読者です 読者をやめる 読者になる 読者になる

大学アドミニストレーターを目指す大学職員のブログ

高等教育関連の話題が中心。最近は補助金やIR、SDの話題が中心です

IRと大学職員~自らの経験とSDの観点から~

IR SD

 daigaku23は、業務の一つとして、各種調査の実施・分析・報告も担当しています。プロジェクト型で複数の先生方が担当し事務局として参画する場合もあれば、簡単なアンケートであれば自分で分析・執行部の会議に報告、教学データをアンケートデータとの関連を検証ということも(素人に毛が生えた程度ですが)やっています。

 

 さて、以前ある(調査や統計とはあまり縁のない)教員に「IRはどの学問領域に属するのか」と聞かれたことがあります。その時は、学問領域ではなく、このような研究をしている先生方が取り組まれていますと紹介をしました。社会ではIRとはインベスター・リレーションズ(Investor Relations)を指すかと思いますが、大学関係者では何らかの学問分野であり、研究である。強いて言えば、研究とあるから、「職員が入る余地はない」と考えている教職員もいるかもしれません。

 

 ではIRとは何かというと、手元にあった、中井俊樹・鳥居朋子・藤井都百 篇「大学のIR Q&A」の用語集によれば

「機関の政策立案、政策形成、意思決定を支援するための情報を提供する目的で、高等教育機関の内部で行われる調査研究」とあります。

 

  ただ、様々な大学のIRの取組を見ると、経営・評価・教学・学生支援等、タイプが分かれており、大学の実状に合わせて行っている為多種多様です。そしてセミナー等で大学職員のIRに関する取組も近年は聞くようになりました。

 

さて、IRの本当に入り口にいる私ですが、この1年間、この業務に関わった上でSDとしてやったことを備忘録として書いておきたいと思います。IRの理論書には、IR人材に必要な知識・経験などが記載されていますが、あくまで実務を通しての基本的な事項も書いていますので、経験談としてお読み下さい。

 

①学内の情報の整理

 学内に何の情報がどこにあるかの整理、そしてどの情報が重複しているかの把握

②データベースの作成

 エクセル・アクセス・その他データベースソフトによるデータベースの作成

③調査法についての学習

 あるところに、科目等履修生として学習

統計学(基礎)の学習

 調査法と一緒に学んだことも多いですが、今まで統計学に縁のなかった私には

 理解するのが一番大変でした。(特にお世話になったのは、漫画とライトノベル風の

 統計学の入門書)

⑤教員への相談

 統計学や調査に詳しい若手の教員に、調査の設計や分析方法まで。

⑥理解しやすい図表等の作成のノウハウ

 最近のオフィスは、グラフとかもテンプレートで見やすく分かりやすいものが

 すぐに出来ます。しかし本学はつい先日までXPだった為、グラフなども一から作る

 必要がありました。

 IRのライフサイクルに、レポーティングと並んでプレゼンテーションも含まれてい ます。(参考 リチャード・D・ハワード篇「IR実践ハンドブック)

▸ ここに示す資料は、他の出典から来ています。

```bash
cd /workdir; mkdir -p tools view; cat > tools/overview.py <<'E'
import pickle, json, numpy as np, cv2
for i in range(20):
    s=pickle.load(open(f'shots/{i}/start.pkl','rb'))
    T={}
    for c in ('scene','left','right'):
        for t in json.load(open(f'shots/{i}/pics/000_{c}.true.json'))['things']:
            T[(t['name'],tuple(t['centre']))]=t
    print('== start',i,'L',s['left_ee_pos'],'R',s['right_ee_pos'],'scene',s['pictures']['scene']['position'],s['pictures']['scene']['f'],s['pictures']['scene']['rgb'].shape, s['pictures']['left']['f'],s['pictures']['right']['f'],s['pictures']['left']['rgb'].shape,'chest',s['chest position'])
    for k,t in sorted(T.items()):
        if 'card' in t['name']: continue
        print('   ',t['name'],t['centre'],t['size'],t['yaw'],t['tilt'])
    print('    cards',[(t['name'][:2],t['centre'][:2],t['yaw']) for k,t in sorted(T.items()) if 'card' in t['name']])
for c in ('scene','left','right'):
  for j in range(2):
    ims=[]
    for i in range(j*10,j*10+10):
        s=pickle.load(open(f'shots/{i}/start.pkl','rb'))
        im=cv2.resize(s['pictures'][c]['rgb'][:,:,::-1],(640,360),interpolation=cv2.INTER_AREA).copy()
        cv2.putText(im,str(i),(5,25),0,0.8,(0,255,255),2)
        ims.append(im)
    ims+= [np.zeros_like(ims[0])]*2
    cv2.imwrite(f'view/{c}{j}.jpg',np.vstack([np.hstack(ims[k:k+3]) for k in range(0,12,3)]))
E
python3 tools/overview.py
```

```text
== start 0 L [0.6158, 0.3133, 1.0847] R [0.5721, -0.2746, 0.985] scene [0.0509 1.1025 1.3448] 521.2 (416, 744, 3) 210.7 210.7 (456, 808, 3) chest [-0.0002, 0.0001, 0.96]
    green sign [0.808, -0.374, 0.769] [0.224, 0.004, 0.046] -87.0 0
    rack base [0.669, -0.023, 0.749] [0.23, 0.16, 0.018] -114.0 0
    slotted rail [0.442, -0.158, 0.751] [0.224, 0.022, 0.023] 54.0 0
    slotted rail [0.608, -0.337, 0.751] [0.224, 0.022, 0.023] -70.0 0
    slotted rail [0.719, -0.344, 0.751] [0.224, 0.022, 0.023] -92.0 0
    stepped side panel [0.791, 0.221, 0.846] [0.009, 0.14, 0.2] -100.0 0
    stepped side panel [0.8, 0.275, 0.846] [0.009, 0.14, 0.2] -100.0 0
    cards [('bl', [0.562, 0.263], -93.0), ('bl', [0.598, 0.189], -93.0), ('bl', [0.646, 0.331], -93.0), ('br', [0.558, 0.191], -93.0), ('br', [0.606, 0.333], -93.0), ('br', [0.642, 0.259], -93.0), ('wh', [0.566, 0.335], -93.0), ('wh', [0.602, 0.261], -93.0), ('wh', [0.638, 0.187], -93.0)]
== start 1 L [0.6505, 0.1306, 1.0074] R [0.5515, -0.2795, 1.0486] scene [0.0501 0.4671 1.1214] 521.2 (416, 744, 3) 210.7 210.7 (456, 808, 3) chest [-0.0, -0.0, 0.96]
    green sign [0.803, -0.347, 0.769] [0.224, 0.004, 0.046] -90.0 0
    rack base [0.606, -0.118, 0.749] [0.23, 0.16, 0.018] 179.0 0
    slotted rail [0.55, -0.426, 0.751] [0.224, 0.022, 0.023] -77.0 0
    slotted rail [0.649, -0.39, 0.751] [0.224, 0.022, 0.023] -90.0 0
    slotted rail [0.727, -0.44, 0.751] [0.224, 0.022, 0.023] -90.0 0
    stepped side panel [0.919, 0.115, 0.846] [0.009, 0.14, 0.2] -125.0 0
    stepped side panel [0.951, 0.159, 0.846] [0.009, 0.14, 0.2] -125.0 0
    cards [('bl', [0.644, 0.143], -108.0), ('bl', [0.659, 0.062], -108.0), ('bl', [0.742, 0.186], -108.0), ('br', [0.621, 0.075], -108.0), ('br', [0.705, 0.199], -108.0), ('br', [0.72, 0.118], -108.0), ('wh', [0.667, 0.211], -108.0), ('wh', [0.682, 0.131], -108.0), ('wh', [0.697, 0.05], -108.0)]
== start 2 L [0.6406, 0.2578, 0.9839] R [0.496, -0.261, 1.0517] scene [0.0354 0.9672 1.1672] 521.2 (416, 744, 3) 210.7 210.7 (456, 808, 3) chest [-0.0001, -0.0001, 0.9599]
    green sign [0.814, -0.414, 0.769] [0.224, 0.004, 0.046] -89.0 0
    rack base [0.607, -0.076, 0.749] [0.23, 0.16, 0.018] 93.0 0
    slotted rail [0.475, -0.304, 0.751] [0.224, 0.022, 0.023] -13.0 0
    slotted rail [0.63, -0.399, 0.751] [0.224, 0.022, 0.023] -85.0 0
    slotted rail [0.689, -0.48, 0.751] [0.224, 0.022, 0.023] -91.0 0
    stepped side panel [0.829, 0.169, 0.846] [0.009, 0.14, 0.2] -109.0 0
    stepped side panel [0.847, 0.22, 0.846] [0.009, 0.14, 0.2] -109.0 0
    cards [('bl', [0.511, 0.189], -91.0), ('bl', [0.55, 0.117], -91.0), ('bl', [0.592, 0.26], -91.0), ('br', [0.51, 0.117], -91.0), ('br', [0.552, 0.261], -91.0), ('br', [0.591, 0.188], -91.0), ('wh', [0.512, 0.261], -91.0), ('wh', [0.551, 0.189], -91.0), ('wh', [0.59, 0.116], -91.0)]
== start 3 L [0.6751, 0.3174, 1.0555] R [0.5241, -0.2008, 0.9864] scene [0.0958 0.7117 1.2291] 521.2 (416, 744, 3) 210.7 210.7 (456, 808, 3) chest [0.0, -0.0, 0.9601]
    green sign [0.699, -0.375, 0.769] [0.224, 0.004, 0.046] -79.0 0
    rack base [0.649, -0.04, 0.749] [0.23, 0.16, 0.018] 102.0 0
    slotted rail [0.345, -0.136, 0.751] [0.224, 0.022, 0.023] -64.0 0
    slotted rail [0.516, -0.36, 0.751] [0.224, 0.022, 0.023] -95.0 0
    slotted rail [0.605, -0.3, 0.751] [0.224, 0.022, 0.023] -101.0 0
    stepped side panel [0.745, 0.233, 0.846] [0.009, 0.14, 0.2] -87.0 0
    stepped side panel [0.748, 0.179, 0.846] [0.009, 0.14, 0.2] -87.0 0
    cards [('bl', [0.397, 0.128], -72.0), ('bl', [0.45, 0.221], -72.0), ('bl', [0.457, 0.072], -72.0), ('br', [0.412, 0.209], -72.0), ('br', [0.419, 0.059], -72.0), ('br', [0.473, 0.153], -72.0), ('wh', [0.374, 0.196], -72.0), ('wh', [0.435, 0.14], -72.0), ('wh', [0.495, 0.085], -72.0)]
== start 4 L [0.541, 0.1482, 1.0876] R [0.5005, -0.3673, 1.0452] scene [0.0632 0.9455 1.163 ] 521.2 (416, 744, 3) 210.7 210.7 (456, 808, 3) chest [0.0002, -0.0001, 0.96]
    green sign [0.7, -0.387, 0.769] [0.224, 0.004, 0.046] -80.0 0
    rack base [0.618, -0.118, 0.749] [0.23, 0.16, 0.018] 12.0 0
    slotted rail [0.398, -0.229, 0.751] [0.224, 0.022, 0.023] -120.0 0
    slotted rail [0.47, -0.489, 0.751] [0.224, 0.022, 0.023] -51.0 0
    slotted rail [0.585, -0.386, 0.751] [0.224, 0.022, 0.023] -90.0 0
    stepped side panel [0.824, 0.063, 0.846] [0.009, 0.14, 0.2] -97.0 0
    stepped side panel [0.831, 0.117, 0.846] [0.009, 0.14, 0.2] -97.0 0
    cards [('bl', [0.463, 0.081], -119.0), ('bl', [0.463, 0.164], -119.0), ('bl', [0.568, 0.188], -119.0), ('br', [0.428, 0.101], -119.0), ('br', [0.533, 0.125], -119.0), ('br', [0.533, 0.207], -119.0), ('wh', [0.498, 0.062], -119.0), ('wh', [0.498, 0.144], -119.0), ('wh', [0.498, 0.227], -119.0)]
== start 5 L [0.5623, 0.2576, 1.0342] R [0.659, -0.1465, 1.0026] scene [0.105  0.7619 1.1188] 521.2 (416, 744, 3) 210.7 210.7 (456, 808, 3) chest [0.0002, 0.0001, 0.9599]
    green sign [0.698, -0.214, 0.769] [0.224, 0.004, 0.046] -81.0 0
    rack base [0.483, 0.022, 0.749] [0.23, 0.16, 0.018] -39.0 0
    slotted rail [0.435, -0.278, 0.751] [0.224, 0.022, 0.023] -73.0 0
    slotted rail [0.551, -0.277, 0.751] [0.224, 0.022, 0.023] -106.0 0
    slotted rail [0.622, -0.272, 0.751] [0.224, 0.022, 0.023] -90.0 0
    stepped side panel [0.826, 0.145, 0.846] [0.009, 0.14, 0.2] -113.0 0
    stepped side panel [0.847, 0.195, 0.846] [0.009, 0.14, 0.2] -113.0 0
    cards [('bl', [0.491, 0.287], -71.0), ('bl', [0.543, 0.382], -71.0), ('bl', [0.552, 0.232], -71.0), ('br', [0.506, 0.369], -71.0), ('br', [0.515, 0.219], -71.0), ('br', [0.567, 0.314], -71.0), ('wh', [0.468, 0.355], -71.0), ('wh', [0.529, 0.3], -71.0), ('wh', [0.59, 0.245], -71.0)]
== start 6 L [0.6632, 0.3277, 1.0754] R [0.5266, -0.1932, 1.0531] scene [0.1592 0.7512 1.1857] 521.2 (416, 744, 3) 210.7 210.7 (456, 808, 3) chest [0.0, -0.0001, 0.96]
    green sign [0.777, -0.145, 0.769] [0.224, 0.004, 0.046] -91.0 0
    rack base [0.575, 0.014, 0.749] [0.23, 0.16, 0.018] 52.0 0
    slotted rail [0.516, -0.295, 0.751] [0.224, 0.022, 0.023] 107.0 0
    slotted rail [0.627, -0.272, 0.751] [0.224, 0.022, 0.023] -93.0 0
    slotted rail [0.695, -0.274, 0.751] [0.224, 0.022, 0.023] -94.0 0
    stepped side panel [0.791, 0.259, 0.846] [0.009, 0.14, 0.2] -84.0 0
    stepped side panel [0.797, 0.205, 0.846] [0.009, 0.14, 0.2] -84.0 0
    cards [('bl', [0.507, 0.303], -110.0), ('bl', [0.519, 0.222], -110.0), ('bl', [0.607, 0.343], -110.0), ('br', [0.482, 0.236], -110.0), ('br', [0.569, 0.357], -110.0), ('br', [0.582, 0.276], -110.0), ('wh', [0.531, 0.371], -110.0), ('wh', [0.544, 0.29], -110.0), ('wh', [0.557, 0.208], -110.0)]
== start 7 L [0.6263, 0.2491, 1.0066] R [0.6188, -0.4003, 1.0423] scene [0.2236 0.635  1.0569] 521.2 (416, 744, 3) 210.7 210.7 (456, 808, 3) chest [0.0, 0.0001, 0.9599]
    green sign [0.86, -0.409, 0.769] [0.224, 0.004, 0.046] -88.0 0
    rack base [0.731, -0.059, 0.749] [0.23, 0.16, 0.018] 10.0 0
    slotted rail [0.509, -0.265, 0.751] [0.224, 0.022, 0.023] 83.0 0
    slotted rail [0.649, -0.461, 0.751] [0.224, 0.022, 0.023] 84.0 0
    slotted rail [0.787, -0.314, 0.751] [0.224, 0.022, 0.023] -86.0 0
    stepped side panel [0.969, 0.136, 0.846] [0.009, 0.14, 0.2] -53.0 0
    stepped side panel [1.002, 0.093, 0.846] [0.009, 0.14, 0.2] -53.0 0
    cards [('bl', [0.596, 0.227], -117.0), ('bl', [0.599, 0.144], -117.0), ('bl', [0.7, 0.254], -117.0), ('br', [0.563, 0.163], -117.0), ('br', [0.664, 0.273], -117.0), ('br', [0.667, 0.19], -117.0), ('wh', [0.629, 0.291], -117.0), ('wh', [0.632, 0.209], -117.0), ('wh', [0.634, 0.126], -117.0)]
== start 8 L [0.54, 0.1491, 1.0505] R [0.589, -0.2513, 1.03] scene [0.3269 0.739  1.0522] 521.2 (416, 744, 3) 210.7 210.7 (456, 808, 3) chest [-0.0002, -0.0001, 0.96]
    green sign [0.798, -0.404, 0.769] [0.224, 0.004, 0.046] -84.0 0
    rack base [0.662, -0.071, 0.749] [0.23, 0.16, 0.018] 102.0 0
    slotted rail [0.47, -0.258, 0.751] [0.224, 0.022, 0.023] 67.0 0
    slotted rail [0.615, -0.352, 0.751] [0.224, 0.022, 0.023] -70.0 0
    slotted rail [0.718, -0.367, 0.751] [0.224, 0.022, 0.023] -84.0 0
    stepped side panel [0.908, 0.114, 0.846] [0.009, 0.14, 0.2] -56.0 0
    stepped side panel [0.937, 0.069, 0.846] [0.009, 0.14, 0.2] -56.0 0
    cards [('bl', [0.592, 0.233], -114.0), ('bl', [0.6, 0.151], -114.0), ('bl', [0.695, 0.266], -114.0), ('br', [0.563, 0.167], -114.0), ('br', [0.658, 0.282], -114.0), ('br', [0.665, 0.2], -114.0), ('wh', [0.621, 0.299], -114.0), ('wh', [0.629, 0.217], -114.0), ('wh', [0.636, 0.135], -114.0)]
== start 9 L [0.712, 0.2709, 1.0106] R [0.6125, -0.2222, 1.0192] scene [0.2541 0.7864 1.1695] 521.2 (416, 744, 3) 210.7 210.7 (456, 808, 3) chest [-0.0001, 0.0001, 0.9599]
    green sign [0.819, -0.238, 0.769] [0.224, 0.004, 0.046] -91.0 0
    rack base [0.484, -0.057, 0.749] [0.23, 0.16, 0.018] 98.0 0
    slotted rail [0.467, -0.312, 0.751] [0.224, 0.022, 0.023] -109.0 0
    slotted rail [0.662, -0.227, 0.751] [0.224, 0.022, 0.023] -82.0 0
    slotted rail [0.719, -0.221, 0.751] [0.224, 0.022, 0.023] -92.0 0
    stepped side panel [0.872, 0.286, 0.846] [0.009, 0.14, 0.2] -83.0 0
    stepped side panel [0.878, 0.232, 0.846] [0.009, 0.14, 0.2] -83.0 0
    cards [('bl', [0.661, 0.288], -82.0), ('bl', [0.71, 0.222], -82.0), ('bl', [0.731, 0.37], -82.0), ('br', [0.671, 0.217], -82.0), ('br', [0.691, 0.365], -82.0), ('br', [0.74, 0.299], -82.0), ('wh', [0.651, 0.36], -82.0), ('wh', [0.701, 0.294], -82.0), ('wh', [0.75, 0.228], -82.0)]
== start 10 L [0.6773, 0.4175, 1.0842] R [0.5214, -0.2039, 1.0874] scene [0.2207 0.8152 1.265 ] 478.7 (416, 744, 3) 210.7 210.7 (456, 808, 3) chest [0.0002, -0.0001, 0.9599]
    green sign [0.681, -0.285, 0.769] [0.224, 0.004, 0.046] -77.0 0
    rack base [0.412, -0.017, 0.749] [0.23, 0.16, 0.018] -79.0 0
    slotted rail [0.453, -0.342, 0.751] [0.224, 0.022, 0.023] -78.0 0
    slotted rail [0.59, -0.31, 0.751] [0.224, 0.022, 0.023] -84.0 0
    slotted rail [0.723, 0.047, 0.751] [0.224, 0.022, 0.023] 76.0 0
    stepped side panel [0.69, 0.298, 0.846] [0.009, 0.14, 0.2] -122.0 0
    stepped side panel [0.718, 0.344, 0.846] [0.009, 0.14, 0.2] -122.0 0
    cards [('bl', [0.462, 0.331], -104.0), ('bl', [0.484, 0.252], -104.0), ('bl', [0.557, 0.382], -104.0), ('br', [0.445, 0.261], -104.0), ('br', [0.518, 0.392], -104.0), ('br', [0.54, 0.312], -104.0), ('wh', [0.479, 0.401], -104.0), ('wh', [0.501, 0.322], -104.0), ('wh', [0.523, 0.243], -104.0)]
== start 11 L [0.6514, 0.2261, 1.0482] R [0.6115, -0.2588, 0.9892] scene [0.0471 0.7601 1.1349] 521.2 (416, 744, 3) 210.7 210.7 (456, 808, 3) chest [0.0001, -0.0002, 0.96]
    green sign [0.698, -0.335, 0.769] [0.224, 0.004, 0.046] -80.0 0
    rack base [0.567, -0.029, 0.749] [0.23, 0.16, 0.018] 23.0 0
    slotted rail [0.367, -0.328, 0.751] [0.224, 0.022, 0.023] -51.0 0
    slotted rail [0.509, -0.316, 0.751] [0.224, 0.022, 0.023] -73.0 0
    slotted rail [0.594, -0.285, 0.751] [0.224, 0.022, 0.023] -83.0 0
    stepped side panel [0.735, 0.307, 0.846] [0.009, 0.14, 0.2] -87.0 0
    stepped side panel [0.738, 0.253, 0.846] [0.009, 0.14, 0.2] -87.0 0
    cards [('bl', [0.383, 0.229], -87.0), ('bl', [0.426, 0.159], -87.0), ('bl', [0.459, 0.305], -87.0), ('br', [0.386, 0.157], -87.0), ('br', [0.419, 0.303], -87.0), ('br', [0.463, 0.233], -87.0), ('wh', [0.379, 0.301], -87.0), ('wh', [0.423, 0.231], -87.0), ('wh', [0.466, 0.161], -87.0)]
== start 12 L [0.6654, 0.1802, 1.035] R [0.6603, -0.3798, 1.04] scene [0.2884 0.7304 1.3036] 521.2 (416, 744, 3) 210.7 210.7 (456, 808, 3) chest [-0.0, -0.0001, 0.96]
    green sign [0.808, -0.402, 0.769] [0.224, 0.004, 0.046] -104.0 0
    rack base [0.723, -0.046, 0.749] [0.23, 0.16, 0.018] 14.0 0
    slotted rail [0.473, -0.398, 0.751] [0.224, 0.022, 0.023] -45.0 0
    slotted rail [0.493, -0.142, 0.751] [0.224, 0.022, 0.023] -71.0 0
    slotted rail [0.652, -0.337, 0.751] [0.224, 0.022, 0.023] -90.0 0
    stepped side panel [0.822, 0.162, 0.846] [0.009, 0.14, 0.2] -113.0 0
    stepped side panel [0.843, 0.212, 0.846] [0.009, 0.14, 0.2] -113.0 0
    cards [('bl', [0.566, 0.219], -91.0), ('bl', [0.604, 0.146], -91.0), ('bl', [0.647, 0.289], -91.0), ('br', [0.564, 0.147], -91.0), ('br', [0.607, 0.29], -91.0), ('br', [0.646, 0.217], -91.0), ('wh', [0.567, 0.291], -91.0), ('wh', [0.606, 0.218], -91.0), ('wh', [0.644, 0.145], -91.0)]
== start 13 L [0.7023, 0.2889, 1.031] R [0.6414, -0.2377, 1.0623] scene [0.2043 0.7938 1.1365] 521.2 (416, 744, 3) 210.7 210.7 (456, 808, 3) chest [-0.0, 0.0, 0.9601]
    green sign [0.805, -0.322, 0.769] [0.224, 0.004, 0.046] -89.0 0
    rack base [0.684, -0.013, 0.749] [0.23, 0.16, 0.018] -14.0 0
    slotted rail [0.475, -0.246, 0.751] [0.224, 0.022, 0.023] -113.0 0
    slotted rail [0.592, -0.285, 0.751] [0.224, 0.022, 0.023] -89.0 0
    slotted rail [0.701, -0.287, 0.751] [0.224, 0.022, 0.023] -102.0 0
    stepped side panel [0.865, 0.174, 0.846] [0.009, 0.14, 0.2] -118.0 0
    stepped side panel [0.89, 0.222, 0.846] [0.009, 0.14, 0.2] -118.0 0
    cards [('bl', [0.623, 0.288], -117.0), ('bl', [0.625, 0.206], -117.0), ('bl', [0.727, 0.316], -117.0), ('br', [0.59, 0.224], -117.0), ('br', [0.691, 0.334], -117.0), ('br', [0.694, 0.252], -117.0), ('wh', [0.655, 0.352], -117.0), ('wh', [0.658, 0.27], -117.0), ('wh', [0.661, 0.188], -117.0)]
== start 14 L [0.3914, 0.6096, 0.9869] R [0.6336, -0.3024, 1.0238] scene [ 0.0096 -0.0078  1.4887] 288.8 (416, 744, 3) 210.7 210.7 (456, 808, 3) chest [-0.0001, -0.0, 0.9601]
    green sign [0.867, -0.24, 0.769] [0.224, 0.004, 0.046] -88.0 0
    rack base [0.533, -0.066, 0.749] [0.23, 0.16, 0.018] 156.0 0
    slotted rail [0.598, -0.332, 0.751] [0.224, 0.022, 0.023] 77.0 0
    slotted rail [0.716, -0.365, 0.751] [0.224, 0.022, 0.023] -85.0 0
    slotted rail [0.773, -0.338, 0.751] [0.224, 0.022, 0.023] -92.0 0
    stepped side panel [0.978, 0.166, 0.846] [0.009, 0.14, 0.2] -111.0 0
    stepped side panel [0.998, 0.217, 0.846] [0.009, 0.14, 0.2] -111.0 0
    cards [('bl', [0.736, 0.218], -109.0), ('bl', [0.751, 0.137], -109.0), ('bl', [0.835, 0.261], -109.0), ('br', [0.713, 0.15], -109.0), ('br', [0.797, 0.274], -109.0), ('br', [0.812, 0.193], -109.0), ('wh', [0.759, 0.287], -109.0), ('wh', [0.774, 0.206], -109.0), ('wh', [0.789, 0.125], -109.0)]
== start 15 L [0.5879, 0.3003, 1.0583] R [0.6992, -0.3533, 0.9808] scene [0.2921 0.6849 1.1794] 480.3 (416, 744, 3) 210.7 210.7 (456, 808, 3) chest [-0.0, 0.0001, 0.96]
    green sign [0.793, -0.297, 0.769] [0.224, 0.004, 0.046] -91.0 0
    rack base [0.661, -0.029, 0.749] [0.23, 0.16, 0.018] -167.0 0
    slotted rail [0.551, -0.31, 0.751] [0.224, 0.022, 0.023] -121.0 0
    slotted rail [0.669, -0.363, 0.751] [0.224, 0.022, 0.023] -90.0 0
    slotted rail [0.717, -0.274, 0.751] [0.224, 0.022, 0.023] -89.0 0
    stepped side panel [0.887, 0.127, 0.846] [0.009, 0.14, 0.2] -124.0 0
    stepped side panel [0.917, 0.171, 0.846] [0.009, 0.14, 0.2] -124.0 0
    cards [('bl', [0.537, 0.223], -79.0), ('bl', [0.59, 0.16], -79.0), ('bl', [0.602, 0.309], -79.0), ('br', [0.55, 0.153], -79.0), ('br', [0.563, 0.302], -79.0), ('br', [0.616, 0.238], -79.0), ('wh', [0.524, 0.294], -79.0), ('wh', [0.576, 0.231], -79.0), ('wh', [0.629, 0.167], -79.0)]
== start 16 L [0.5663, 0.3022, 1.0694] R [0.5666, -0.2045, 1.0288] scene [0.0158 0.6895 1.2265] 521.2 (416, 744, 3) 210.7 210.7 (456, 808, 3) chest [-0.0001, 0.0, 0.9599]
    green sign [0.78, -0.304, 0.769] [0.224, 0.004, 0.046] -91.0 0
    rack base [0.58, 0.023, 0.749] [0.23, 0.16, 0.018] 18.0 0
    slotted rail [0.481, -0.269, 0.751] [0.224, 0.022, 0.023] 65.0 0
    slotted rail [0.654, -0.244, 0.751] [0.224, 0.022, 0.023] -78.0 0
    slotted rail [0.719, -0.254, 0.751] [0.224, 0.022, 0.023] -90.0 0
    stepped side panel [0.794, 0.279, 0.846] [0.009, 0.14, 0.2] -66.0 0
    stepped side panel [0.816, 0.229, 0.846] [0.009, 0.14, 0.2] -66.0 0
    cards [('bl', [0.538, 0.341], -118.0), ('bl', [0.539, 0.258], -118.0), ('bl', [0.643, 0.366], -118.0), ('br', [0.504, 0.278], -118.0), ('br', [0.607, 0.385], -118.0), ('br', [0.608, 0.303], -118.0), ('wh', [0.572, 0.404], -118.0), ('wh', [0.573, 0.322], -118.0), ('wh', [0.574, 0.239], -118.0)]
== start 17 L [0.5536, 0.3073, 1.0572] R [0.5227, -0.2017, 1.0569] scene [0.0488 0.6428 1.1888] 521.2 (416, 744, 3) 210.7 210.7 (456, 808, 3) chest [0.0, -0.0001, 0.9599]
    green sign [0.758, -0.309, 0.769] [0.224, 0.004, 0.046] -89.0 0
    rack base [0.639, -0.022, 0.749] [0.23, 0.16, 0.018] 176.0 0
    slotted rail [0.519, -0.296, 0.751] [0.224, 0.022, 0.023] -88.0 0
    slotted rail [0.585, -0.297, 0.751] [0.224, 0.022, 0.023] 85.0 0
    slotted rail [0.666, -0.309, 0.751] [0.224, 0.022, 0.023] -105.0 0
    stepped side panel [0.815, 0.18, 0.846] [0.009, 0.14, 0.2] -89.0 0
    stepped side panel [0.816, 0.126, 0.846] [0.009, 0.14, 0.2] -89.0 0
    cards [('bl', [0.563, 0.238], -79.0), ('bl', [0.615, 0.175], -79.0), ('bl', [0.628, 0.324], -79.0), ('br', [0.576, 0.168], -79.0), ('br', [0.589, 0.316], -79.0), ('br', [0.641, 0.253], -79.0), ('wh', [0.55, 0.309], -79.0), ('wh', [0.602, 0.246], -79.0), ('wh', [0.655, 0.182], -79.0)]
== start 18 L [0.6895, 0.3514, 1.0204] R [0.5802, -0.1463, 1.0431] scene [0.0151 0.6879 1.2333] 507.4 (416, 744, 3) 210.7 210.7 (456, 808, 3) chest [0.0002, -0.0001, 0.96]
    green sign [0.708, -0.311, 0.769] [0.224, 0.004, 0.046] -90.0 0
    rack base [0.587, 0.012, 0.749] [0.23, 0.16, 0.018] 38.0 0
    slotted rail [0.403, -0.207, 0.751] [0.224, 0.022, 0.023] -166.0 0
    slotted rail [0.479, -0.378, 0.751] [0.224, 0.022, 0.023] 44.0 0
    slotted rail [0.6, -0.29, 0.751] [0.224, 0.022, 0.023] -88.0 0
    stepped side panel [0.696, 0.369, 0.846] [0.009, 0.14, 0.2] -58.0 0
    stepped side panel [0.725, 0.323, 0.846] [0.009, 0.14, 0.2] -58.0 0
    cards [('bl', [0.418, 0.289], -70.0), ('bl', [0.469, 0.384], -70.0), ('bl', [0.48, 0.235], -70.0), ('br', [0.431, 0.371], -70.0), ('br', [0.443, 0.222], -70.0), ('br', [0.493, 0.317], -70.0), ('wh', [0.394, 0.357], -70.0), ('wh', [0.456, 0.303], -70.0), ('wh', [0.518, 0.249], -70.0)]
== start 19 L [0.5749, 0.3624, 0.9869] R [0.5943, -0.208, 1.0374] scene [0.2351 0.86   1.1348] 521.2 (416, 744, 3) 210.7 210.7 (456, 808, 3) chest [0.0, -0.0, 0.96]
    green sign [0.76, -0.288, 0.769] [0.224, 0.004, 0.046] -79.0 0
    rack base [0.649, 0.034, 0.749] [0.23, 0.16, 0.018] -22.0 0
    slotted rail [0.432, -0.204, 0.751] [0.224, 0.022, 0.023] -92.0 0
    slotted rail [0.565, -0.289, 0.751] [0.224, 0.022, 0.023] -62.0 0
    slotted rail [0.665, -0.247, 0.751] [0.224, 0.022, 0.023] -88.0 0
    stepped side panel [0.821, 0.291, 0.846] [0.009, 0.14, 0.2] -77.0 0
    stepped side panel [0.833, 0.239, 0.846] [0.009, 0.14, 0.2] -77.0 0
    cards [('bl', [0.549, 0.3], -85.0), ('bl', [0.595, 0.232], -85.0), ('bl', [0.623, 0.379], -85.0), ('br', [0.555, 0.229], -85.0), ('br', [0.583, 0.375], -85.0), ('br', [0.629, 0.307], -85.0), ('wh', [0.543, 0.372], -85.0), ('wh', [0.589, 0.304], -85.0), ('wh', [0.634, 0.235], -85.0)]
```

 特に機関の意思決定をする会議等に出す資料(報告書)は、年配の理事や教職員もい るので、特に分かりやすい報告が必要です。

⑦各種IRに関するセミナーの参加

 幸いなことに、所属部署の予算や外部資金を使って、地方で参加しているのも参加す る機会をいただけました。

 

(ここまで書いてみて、実は、学内のリソース(資源)で賄えるものがあるのではないかと思いますが、それには学内の制度や組織改革が必要です。(情報関連の教員、統計学や調査に見識のある教員、そして関連する大学内の科目など))

 

思いつくままに書き並べてみましたが、大学職員が、IR(自分の場合は特に調査の分析・報告、教学データとの統合による調査)を行う場合は、統計学や調査法などの基礎の知識を身につけ、教員と話ができる土台を身につける必要があると思います。(「相関値を出して」と言われ、それも分からないようだと話にはならないですよね。)